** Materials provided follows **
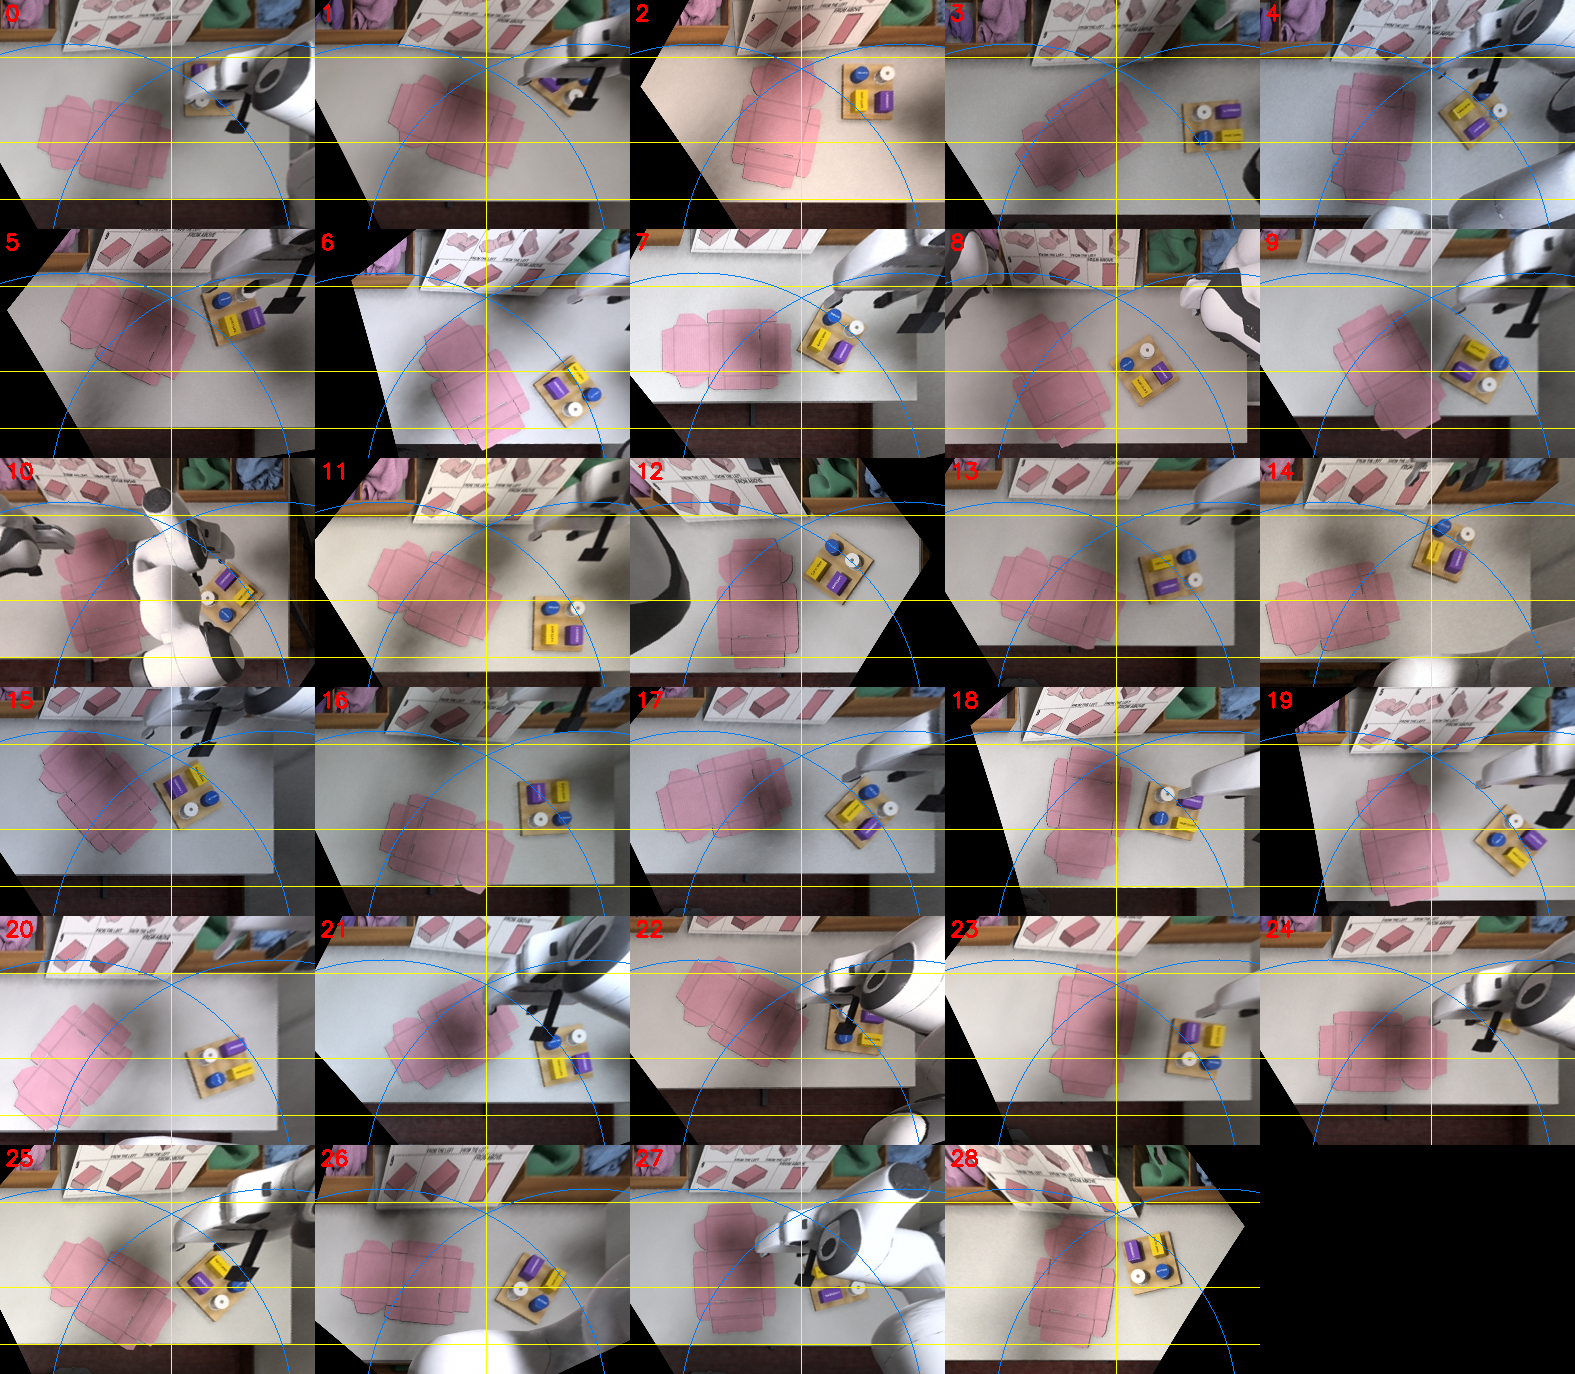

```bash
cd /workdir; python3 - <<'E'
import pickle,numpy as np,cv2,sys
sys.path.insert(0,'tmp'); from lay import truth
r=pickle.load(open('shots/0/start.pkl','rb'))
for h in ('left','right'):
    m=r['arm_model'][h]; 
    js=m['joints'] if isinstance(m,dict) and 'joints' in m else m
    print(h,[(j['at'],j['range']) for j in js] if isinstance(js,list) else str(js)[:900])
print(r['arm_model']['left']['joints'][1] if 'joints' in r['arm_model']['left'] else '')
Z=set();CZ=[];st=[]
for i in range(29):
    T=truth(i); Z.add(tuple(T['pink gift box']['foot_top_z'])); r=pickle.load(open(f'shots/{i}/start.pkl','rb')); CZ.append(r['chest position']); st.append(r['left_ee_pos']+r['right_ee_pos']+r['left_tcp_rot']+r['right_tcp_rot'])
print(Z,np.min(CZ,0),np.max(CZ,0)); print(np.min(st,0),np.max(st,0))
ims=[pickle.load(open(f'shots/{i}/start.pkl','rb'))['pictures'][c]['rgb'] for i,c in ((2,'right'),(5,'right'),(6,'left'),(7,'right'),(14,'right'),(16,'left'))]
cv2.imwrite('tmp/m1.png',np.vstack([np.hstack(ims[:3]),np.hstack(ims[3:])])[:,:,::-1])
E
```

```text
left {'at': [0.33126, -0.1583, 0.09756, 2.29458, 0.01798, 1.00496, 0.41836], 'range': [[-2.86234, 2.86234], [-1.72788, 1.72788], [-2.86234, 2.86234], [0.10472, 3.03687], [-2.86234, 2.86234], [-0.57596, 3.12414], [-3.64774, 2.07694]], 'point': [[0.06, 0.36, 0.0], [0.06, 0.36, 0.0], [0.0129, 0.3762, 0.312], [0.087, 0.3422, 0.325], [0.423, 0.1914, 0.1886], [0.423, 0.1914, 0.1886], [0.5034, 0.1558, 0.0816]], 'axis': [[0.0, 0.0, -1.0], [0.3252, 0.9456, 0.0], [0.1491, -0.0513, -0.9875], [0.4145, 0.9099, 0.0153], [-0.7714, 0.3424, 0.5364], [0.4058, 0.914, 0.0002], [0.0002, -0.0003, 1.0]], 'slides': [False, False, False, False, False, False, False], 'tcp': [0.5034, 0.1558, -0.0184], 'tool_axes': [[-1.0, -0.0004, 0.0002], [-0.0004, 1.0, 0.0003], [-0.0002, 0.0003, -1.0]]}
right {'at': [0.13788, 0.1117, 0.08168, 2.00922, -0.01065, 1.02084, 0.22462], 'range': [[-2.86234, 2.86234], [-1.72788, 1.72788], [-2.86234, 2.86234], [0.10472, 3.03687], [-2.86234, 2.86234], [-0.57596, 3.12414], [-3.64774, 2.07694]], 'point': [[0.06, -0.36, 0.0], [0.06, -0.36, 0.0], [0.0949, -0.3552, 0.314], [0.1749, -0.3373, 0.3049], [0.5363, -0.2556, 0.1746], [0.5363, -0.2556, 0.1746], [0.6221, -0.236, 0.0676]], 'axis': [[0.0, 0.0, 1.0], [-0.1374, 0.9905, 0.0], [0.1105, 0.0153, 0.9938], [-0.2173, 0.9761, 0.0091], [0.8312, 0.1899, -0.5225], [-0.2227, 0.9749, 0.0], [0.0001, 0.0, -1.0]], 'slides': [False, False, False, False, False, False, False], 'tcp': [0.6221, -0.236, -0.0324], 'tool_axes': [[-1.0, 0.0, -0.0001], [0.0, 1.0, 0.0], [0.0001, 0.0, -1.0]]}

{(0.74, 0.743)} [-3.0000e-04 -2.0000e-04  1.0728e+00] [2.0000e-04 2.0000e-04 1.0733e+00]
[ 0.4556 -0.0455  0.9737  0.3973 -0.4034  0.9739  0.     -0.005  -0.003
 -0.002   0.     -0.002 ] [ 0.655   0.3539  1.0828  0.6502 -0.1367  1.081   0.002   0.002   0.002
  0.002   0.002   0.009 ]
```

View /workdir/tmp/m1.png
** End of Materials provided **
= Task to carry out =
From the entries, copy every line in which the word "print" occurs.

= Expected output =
    print(h,[(j['at'],j['range']) for j in js] if isinstance(js,list) else str(js)[:900])
print(r['arm_model']['left']['joints'][1] if 'joints' in r['arm_model']['left'] else '')
print(Z,np.min(CZ,0),np.max(CZ,0)); print(np.min(st,0),np.max(st,0))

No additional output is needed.